News Corp. Agrees to Buy Consolidated for A$1.9 Billion
News Corp. (NSW) agreed to buy Consolidated Media Holdings Ltd. (CMJ) for A$1.94 billion ($2 billion) to boost its stake in Australian pay television as billionaire Kerry Stokes weighs making a counter-offer.
News Corp., the media company controlled by Rupert Murdoch, agreed to pay A$3.45 a share and investors will also get a six Australian cents a share dividend from the target, Sydney-based Consolidated said in a filing today. Stokes’s Seven Group Holdings Ltd. (SVW), with a 25.3 percent stake, has asked for regulatory clearance to make its own bid.
A completed deal would give Murdoch full ownership of the Fox Sports network in Australia and half of pay-television operator Foxtel, while freeing cash for Consolidated’s 50-percent owner James Packer to expand his gambling investments. Stokes may block News Corp. to maintain his position in the nation’s largest pay-TV business, analyst Mark McDonnell said.

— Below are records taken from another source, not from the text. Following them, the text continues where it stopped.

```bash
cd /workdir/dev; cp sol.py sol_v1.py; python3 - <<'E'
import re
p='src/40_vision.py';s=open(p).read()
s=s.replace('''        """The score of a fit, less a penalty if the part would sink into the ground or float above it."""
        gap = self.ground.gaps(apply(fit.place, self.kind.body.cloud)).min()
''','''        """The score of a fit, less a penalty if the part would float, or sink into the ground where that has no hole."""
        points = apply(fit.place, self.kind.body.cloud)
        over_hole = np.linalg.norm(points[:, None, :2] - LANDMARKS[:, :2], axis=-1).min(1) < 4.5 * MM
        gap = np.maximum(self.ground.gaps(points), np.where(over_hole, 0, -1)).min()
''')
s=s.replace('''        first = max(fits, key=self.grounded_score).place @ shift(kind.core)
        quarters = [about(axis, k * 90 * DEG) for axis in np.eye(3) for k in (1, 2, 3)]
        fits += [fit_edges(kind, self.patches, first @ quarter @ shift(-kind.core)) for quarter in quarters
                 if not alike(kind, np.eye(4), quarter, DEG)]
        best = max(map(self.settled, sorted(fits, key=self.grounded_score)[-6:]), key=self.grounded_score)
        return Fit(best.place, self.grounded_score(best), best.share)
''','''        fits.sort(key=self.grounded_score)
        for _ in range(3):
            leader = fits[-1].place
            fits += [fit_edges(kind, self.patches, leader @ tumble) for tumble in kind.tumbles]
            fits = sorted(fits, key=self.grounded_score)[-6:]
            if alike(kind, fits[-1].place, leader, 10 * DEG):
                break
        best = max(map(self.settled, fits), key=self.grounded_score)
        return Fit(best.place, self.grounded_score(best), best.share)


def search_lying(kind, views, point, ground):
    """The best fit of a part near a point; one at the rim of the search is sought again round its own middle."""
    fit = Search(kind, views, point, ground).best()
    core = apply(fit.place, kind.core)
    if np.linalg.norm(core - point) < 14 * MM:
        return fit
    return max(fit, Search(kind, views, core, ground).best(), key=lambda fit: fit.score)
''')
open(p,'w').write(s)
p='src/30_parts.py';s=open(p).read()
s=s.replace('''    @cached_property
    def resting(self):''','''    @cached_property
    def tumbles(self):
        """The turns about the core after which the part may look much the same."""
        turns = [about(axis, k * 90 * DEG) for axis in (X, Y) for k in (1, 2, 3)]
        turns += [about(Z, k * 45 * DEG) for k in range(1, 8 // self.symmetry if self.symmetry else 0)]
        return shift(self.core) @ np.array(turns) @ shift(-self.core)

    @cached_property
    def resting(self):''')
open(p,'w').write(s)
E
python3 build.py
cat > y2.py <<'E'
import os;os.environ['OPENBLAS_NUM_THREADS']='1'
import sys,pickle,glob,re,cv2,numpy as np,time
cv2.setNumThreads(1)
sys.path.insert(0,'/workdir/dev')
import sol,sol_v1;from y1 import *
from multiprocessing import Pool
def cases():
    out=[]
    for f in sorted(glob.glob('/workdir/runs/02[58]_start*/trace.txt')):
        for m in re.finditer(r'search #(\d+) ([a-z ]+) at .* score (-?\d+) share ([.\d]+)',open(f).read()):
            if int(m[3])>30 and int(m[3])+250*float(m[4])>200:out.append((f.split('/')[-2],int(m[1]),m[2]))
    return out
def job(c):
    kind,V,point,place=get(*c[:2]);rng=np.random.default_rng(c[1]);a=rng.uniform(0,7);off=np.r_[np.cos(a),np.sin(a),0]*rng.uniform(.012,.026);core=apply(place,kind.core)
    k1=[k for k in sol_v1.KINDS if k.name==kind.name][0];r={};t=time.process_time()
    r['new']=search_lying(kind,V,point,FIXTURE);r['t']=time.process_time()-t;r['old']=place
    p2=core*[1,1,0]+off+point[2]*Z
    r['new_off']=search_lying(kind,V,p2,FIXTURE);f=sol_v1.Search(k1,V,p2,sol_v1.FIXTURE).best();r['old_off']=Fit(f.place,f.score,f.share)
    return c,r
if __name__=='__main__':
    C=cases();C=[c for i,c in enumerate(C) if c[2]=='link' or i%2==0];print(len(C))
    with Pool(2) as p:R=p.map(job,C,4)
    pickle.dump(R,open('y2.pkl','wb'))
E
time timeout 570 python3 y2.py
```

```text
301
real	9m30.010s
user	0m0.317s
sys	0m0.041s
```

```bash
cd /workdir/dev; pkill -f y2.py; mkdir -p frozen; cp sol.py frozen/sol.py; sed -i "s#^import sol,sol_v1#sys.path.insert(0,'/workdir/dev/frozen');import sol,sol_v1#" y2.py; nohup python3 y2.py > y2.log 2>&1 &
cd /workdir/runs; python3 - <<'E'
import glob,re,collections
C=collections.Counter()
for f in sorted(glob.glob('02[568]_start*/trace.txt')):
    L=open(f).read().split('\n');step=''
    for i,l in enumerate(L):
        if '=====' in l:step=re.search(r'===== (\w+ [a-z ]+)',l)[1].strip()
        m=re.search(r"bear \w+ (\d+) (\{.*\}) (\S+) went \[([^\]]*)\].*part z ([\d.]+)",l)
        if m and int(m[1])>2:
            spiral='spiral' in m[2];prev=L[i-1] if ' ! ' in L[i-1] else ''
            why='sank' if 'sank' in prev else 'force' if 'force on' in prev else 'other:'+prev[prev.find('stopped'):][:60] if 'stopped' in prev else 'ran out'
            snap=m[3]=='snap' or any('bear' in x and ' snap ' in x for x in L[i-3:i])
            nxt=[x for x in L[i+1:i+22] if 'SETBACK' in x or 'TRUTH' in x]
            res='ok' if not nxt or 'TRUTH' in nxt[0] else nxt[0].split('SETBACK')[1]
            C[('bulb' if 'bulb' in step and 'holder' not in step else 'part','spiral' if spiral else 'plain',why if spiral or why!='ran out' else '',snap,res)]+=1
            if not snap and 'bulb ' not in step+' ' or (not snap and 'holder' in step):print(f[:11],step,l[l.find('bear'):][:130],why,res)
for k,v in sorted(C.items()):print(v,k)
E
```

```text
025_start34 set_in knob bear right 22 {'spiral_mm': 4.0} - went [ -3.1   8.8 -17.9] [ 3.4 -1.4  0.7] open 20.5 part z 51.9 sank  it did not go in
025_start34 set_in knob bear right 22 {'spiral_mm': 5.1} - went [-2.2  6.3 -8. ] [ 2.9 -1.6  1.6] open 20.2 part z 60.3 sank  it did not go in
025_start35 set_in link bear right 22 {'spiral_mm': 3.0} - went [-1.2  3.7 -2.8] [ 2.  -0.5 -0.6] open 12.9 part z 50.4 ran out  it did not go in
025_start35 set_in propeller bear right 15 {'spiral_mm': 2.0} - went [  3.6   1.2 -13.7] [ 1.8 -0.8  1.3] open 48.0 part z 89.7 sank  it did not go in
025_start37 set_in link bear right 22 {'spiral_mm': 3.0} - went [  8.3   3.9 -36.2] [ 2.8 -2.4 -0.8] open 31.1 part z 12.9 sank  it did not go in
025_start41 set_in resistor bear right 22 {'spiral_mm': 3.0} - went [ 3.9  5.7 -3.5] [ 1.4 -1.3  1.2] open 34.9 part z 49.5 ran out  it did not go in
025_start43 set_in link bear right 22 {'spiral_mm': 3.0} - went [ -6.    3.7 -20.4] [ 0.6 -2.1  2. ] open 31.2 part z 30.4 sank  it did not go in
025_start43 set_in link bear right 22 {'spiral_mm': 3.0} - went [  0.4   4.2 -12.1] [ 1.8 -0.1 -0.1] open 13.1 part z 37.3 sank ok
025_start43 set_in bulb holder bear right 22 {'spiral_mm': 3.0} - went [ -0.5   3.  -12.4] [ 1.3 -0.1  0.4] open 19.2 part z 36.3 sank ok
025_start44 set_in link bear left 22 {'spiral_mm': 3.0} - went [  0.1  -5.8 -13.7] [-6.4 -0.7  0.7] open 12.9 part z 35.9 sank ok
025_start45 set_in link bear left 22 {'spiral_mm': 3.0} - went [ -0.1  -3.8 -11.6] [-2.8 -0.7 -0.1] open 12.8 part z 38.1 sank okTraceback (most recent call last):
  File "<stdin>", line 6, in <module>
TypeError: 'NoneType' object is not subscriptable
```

“One way or another Consolidated is going to get sold,” McDonnell, an analyst at BBY Ltd. in Sydney, said by phone. “We just have to work out if it’s a one-horse or a two-horse race.”
Consolidated Media shares declined 0.6 percent to A$3.42 in Sydney, their lowest close in five weeks. The bid is about 1.4 percent below the initial A$3.50 a share indicative offer that New York-based News Corp. made June 20.
News Corp. currently owns 25 percent of Foxtel and 50 percent of Fox Sports, matching the stakes held by Consolidated.
A successful takeover would put Foxtel at the heart of the newspaper and book publishing company which Murdoch is considering separating from News Corp.’s entertainment assets.
Foxtel, in which Australia’s largest phone company Telstra Corp. holds the other 50 percent, has a “near-monopoly” on the country’s pay-television market, according to the nation’s antitrust regulator.
While News Corp.’s offer has already gained regulatory approval, it remains subject to the support of 75 percent of votes cast at a meeting scheduled for Oct. 31. Stokes could block it if Seven votes all its shares against News Corp.
“This has got to the point now where Stokes will have to play his hand,” Jason Beddow, chief executive officer of Argo Investments Ltd., said by phone from Sydney. The fund is Consolidated’s third-largest shareholder with a 0.3 percent stake, according to data compiled by Bloomberg.
The price is reasonable, Beddow said. “At the end of the day whatever James Packer was going to agree with News was going to be the price,” he said. “If you’re a Consolidated shareholder you know you’re not going to be a player.”
Stokes, who controls Australia’s largest free-to-air television broadcaster, will want benefits in return for giving up a foothold in pay-TV, analyst Fraser McLeish said.
“Seven Group will try to use its position to extract some concessions,” McLeish, an analyst at Royal Bank of Scotland Group Plc., wrote in an Aug. 21 note to clients. Stokes “is unlikely to simply want a higher price. We still see a risk that Seven Group will not be willing to sell,” he wrote.
Simon Francis, a Sydney-based spokesman for Seven Group, didn’t respond to two phone messages and an e-mail seeking comment.
Seven Group’s investments in construction, mining equipment, and banking give it scope to make a competing offer, BBY’s McDonnell said.
“The capacity’s there, the question is whether the appetite will be sharpened enough,” he said. “At A$3.45, all Seven would have to do is offer A$3.50 to make a better offer.”
Stokes’s son Ryan and Seven Group Chief Executive Officer Peter Gammell, who are both board members at Consolidated, didn’t make a recommendation on News Corp.’s bid, according to the target company’s statement.
Kerry Stokes may face regulatory issues if he tries to make a rival bid, according to Jarrod McDonald, an analyst at JPMorgan Chase & Co. The billionaire controls Seven Group through a 67 percent stake, according to data compiled by Bloomberg.
Seven Group has a 33 percent stake in Seven West Media Ltd., Australia’s largest free-to-air broadcaster. A combination of the country’s dominant free-to-air and subscription broadcasters would be a “potential issue” for the ACCC, McDonald wrote in an Aug. 2 note to clients.
The proposed News Corp. (NWSA) takeover would also release about A$970 million to Packer to help his casino company Crown Ltd. (CWN) lift its stake in Echo Entertainment Group Ltd. Packer will support today’s bid, Consolidated said.
“This is a great outcome for CMH shareholders and for News and it reflects a fair price,” Packer said in a statement.
Crown has applied for permission to buy a further 15 percent of Echo, worth about A$528 million at current prices, in addition to the 10 percent it already owns.
The Melbourne-based company wants to build a second casino complex on Sydney Harbour and has been blocked by Echo’s monopoly license in the city. A 25 percent stake in Echo would raise Crown’s leverage with management, who haven’t backed the casino plans.